Otras, por el contrario, eran más expertas y tenían un pasado sexual promiscuo y reciente. Con alguna de ellas, buscando el contraste, desplegaba mi versión más dulce. Quería que recuperara, durante unos instantes, la inocencia de la niñez. La sentaba entonces en mis piernas, acunándola, con su cabeza en mi hombro y besaba delicadamente su frente, sus párpados y sus mejillas hasta conseguir que aflorara su lado más tierno. Acompañaba siempre mis caricias con susurros envolventes: “mi niña”, “mi amor”,… hasta que su pecho me brindaba un profundo suspiro. Luego, mis labios buscaban los suyos; mi lengua, su lengua; mis manos, sus pechos. La desnudaba muy lentamente y la penetraba poco a poco, sin dejar de besarla. Nuestros movimientos se aceleraban, se volvían gradualmente más violentos, hasta que nos corríamos gimiendo al unísono. Entonces, tumbado en la cama boca arriba, la colocaba sobre mí, abrazándola, besando su frente, acariciando sus cabellos y recibiendo sus besos en mi cuello. Así podíamos pasar largos ratos entre mimos y ronroneos.

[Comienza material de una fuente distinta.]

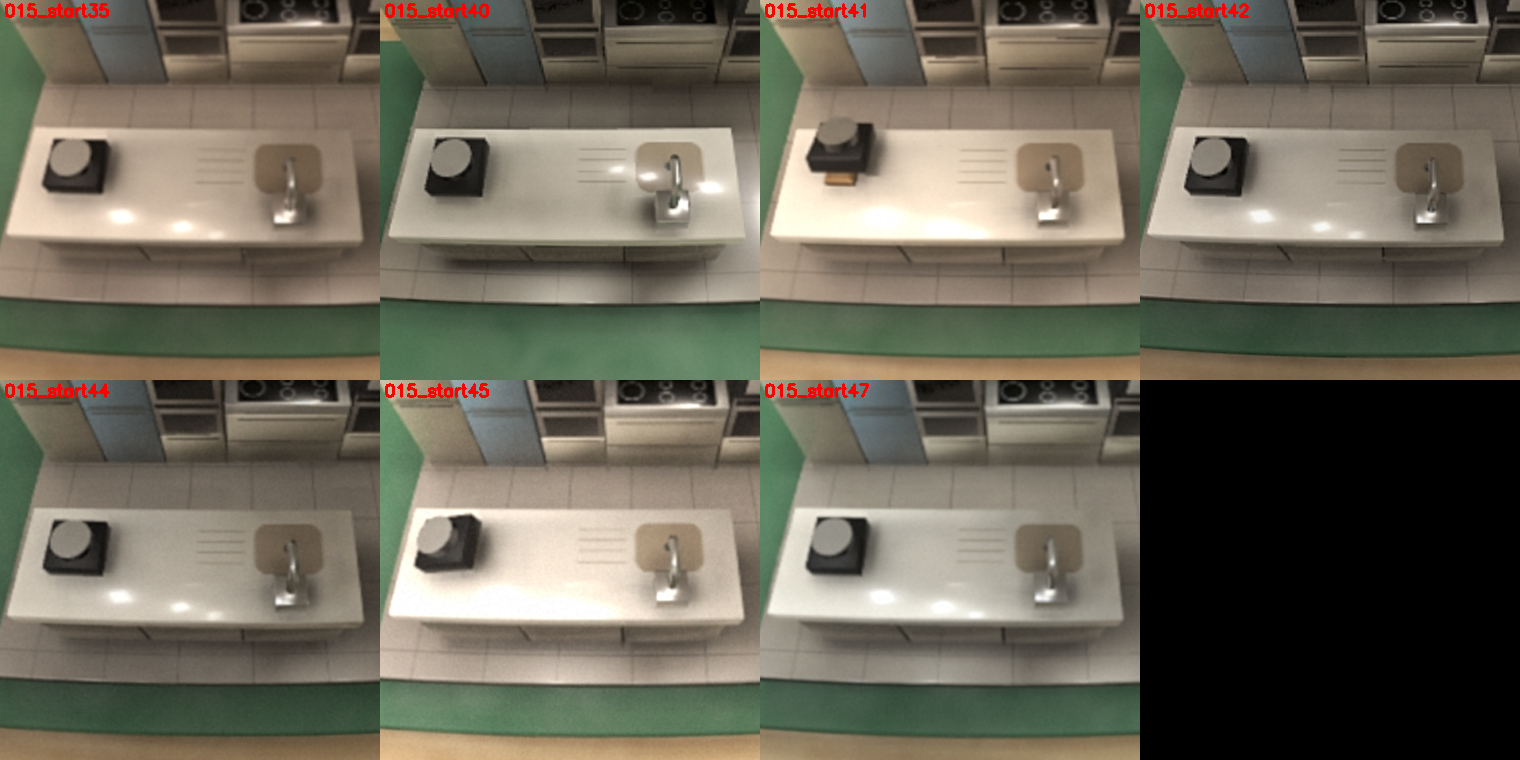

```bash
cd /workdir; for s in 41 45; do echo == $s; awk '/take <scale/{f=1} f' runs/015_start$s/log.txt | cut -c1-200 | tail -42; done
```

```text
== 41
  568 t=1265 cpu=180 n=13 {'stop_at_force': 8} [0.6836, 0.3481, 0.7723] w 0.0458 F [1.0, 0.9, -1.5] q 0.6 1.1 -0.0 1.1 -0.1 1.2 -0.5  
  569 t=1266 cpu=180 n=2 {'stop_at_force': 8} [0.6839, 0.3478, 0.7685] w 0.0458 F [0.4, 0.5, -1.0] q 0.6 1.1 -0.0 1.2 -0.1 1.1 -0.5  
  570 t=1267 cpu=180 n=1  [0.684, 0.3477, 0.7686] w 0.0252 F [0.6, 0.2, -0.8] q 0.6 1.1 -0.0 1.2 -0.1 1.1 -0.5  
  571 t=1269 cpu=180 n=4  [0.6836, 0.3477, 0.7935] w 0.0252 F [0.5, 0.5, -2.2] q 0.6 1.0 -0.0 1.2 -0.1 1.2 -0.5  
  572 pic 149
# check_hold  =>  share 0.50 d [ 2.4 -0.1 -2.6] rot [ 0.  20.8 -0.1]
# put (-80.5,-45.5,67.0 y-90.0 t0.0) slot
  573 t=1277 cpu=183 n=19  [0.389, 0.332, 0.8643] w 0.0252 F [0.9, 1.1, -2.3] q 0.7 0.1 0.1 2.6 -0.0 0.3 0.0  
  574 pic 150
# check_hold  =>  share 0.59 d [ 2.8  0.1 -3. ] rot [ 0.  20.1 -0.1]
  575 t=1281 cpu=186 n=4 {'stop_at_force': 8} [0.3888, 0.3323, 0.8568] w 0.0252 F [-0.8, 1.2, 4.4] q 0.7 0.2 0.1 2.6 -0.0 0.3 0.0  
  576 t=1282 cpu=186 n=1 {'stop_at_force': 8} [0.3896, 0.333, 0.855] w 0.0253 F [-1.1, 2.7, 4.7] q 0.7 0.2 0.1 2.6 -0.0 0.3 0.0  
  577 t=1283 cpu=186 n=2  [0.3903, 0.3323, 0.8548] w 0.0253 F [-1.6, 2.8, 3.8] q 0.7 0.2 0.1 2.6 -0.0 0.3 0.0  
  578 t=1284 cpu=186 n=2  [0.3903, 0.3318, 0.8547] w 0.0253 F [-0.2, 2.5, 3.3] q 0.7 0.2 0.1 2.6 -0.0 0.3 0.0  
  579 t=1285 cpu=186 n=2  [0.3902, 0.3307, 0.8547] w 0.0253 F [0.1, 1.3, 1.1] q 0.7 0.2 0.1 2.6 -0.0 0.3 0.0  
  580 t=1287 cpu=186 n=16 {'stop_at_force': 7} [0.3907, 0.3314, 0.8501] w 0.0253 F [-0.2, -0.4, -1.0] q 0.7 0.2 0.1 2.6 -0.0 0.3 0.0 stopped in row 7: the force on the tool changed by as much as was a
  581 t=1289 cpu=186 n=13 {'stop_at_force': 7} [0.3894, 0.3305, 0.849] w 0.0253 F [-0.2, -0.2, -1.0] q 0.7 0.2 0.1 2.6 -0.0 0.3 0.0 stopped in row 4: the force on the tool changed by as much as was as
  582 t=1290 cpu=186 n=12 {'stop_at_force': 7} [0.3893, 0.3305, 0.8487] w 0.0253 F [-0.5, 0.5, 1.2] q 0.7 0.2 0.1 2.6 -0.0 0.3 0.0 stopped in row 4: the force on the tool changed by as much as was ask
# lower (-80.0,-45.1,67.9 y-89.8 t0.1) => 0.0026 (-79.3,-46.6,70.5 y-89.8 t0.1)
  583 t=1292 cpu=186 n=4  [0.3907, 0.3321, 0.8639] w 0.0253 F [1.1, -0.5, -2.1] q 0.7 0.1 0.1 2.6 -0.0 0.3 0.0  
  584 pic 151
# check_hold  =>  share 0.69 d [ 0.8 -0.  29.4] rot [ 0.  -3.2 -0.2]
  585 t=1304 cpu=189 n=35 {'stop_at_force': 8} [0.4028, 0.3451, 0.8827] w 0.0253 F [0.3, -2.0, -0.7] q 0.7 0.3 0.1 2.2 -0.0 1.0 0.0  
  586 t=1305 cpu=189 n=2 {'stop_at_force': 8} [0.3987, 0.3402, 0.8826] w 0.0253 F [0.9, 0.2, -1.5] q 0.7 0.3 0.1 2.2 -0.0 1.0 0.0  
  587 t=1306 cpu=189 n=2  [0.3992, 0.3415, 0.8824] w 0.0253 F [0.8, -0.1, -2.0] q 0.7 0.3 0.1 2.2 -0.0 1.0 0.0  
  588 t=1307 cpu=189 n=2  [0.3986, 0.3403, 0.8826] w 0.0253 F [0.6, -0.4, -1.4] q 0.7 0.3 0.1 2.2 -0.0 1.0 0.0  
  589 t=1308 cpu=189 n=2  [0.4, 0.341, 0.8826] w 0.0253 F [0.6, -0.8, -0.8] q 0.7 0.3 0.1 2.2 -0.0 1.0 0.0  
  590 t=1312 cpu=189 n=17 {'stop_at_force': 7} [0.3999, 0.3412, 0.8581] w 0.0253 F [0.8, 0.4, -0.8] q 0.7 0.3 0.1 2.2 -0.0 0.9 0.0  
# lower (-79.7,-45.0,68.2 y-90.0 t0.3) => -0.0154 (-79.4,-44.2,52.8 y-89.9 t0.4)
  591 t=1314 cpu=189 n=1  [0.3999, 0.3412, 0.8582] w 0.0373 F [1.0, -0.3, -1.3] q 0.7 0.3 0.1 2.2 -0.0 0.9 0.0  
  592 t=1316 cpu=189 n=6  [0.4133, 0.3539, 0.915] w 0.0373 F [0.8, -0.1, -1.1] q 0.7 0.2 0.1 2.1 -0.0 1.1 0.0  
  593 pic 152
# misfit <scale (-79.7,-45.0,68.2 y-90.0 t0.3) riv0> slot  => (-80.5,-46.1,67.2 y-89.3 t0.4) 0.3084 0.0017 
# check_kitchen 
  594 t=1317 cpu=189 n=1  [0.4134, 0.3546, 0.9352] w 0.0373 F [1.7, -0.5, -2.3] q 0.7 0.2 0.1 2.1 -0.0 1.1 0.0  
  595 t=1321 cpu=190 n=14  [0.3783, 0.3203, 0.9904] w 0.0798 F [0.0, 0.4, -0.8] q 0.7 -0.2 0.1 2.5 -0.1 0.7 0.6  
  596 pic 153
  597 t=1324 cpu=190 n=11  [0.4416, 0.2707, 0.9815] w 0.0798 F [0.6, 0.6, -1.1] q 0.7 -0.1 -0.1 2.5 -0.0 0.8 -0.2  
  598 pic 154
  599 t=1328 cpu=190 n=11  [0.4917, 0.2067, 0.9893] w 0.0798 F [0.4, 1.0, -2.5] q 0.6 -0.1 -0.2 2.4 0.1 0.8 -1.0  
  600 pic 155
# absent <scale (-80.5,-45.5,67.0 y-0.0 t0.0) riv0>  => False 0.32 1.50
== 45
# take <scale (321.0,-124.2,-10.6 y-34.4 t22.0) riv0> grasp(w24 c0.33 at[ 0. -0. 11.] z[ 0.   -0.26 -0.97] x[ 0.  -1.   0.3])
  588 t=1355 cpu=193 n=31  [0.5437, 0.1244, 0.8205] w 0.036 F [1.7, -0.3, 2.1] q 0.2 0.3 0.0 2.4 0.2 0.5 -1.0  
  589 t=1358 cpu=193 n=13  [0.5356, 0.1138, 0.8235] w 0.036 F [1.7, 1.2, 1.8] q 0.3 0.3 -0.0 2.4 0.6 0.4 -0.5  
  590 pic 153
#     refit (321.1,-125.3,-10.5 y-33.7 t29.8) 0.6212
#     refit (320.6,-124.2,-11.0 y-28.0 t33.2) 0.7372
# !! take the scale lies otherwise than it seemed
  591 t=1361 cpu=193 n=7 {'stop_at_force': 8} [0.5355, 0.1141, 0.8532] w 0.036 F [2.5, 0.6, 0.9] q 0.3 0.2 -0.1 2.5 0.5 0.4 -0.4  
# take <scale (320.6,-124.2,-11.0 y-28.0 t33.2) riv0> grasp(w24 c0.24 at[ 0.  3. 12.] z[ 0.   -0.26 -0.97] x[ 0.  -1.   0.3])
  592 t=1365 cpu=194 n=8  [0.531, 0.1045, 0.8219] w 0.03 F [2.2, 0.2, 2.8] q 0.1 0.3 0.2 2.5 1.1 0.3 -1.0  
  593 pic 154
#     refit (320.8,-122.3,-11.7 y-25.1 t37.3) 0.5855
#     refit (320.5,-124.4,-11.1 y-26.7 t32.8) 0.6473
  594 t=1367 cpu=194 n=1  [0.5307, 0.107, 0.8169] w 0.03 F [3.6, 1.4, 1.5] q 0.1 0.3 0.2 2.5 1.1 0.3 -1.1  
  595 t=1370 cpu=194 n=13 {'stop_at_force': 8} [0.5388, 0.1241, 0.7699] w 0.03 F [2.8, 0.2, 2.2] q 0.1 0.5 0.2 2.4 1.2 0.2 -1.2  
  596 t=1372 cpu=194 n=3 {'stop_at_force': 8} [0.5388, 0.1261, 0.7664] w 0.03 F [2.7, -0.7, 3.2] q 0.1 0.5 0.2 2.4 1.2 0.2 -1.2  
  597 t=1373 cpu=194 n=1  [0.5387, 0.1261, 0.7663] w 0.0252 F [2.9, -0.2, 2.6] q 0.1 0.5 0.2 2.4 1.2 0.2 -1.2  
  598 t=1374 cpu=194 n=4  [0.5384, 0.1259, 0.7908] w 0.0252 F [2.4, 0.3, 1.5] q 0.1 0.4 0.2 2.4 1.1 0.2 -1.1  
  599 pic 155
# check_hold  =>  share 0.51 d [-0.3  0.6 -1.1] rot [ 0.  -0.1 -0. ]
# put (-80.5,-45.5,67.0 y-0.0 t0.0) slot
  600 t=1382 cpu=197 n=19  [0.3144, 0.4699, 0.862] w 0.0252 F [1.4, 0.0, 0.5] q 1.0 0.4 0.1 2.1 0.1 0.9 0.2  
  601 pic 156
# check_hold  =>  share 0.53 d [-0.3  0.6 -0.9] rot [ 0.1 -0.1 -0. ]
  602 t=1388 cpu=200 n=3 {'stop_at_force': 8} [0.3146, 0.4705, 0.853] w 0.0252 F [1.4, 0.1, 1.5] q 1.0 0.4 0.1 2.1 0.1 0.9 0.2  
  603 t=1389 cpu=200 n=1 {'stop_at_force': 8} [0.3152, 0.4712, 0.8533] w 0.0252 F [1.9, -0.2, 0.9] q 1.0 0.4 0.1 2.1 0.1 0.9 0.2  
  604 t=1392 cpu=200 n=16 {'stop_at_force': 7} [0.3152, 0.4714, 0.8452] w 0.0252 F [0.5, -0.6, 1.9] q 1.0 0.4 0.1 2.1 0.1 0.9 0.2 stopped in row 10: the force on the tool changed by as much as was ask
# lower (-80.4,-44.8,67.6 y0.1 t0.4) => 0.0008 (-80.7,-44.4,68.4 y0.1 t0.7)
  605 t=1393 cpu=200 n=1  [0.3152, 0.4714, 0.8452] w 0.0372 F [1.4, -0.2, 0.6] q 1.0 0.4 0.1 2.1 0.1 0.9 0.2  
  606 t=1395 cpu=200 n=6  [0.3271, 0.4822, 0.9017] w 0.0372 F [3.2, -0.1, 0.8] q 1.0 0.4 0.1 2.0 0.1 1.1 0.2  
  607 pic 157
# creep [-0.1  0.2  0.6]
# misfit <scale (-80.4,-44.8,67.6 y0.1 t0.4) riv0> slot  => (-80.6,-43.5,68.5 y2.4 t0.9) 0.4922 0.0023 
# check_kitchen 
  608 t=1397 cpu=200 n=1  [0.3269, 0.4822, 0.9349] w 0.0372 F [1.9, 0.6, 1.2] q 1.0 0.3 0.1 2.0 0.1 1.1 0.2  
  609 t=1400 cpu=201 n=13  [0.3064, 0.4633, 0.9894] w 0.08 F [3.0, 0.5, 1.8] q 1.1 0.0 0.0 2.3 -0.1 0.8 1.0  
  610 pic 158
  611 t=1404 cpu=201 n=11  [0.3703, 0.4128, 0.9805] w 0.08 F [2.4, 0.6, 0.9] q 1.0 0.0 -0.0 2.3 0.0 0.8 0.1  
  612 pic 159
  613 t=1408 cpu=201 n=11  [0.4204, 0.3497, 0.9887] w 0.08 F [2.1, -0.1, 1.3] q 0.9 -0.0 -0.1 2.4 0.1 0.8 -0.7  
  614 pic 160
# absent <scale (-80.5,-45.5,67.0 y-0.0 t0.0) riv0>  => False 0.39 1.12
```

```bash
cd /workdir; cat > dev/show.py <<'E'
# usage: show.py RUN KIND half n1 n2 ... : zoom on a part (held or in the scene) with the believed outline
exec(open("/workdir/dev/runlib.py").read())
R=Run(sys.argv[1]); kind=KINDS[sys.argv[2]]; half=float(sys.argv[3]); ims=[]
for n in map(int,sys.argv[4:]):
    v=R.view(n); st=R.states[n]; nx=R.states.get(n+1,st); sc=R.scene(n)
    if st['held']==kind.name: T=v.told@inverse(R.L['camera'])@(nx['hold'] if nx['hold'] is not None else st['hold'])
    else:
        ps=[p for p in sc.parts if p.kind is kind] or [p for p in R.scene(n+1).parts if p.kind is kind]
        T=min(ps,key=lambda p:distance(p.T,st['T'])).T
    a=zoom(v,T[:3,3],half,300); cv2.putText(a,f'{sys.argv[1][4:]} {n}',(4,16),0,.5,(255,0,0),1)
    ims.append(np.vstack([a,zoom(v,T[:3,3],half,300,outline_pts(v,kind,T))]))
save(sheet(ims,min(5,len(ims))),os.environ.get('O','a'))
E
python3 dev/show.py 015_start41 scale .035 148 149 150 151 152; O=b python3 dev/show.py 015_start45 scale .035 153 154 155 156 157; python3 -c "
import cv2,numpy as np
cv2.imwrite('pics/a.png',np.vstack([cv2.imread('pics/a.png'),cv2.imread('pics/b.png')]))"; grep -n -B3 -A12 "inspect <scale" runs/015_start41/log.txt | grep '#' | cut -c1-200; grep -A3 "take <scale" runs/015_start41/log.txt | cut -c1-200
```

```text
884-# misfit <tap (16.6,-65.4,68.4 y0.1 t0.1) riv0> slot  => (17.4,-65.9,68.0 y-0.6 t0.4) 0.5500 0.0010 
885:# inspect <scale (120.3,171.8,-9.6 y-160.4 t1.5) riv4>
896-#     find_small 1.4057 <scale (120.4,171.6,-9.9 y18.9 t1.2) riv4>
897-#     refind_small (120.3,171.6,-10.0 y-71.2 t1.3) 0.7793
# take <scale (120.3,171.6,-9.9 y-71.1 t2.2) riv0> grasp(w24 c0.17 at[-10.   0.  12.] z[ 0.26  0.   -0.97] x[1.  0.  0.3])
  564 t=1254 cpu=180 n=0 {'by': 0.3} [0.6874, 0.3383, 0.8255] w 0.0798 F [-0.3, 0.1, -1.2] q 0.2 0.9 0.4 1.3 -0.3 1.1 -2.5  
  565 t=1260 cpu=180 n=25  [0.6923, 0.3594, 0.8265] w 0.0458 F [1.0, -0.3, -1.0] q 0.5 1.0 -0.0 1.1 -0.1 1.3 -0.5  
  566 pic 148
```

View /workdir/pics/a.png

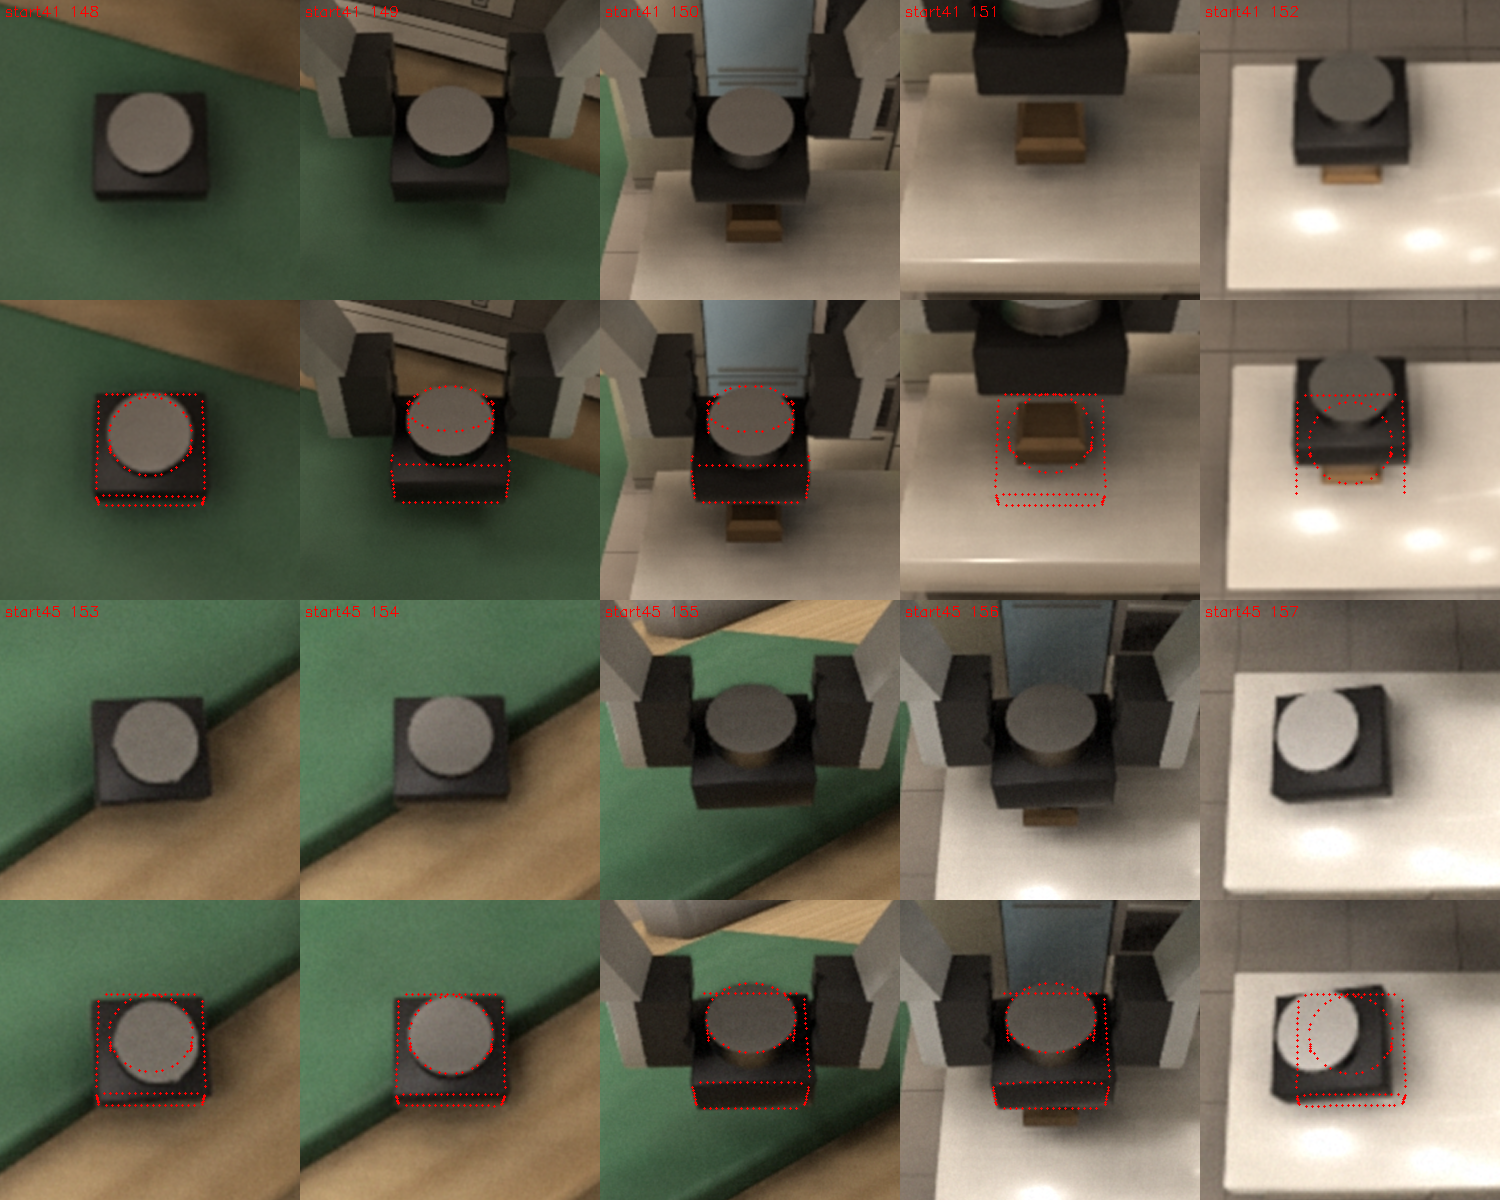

Todo parecía perfecto y así fue realmente durante varios años. La cantera de maduras faltas de afecto y en busca de compañero estable parecía infinita. Solamente debía superar, cada dos o tres meses, el mal trago de cortar la relación. Esa insistencia, común a todas ellas, en querer incorporarme vertiginosamente a su familia o a su círculo de amistades, provocaba mi pánico y me impulsaba a la huída. Ese momento nunca era fácil, ya que cada ruptura me provocaba una pequeña herida, pero –quiero ser sincero– era sólo eso, un momento. Rápidamente, la herida quedaba suturada por una nueva relación.
Pero, si todo era perfecto, ¿qué me condujo a esa página de sexo de pago? ¿Por qué accedí a ese mundo, hasta entonces desconocido para mí?
¿Continuará?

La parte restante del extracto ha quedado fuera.